As the editor of the literary magazine Rosebud, Rod Clark has published nearly 50 issues, despite the lack of a parent foundation or university to provide funding. Photo: Andy Manis.

Love of literature and disdain for most literary journals propelled Roderick (John) Clark ’71, a graduate in English and philosophy, to nurture an unconventional magazine called Rosebud. The experiment has lasted seventeen years and is still going strong.

After graduating from the Writers’ Workshop at San Francisco State University in 1975, Clark worked in the Madison area as a magazine writer and editor. He also wrote and directed experimental theater. One of his actors was ad man, writer, and poet John Lehman.

One day Lehman complained that his writing students had no place to publish. He broached the idea of a literary magazine. “And you have a half-million dollars?” Clark recalls asking. No, said Lehman, but surely they could do it. Says Clark, “It was as if someone had asked you to invent an antigravity machine.”

Nonetheless, they began brainstorming. “We started out talking about what we hated about most literary journals,” Clark recalls. “There was the stuffiness. There was the preoccupation with taking themselves too seriously. We wanted something that would be intelligent but not stiff. … We wanted to create a new kind of magazine that would appeal to readers as well as writers.”

Launched in 1993, the magazine (www.rsbd.net) was named with the mysterious word in Orson Welles’s film Citizen Kane. “The name suggests both innocence and worldliness,” says Clark, who took over nine years ago as Lehman moved on to other projects.

Rosebud always leads with Clark’s column and ends with a cartoon. In between are poems, stories, and essays arranged, as Clark says, by “tonal groups” that share a theme or more nebulous quality. Most Rosebud writers are relatively unknown, but the magazine has published pieces by Stephen King, Ray Bradbury, Alice Walker, Norman Mailer, and other literary lights. The publication is “beautifully edited and designed,” says Ron Wallace, a poet and a UW-Madison professor of English. “I think it’s a terrific magazine, one of the best around.”

Among Rosebud’s hallmarks is a blurb accompanying each story or poem describing the origin of the piece or the author’s intention for it — “like a window into the interior landscape of the writer,” says Wisconsin poet Shoshauna Shy, whose work has appeared in the magazine. “I am always interested in the ‘backstory’ behind inspiration.”

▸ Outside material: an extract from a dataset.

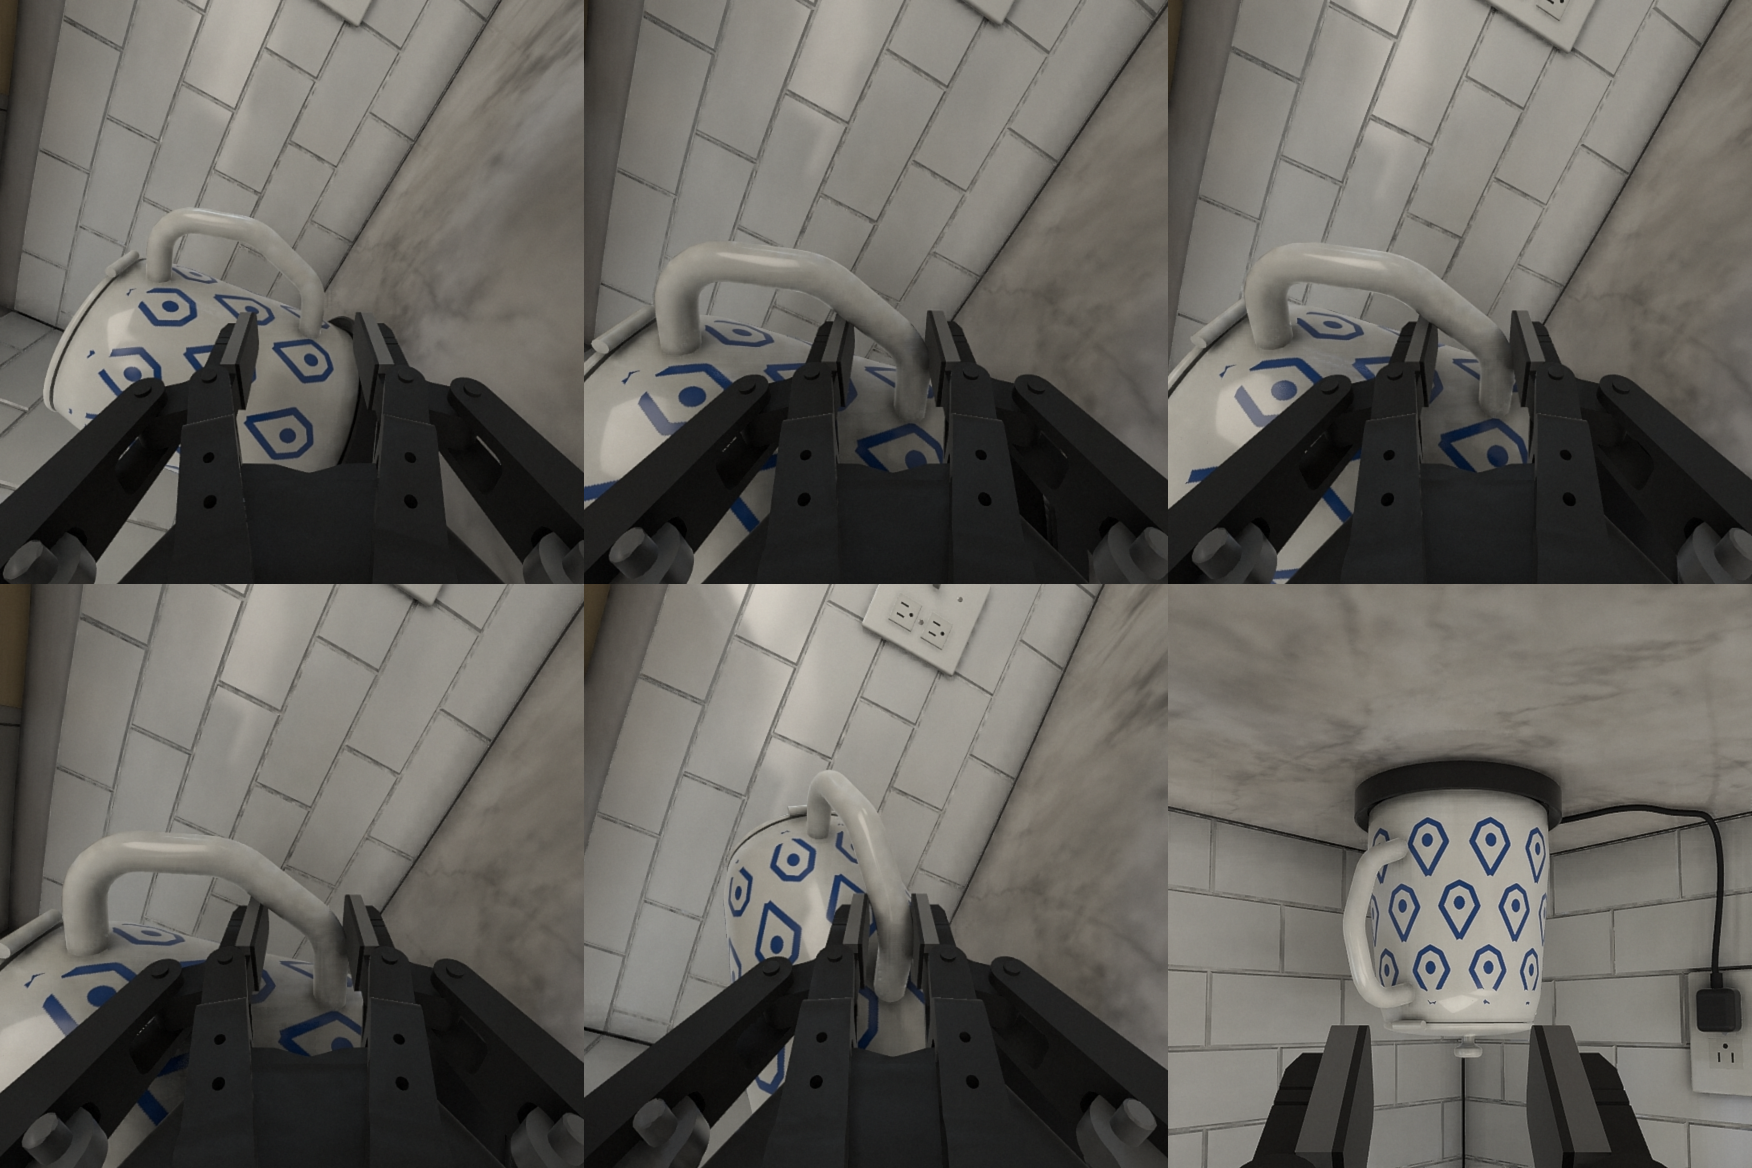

Rosebud has been a shoestring operation since its inception. The nonprofit manages to break even through lots of poorly paid labor by Clark and art director Parnell Nelson, and by accepting donations. Clark must wait for the income from previous issues before he can print the next one, but despite the challenges, he manages to send four thousand copies of the triannual publication to eight hundred subscribers and nine hundred stores in the United States, Canada, and Great Britain.

Clark has retired from other “magazinery” but continues to produce Rosebud from his one-hundred-twenty-year-old farmhouse near Rockdale, east of Madison. In the spring, he’ll publish his fiftieth issue.

“I get to sit out here and be a rural hermit, and at the same time have a connection with a much larger world,” he says. “That’s a lot of fun.”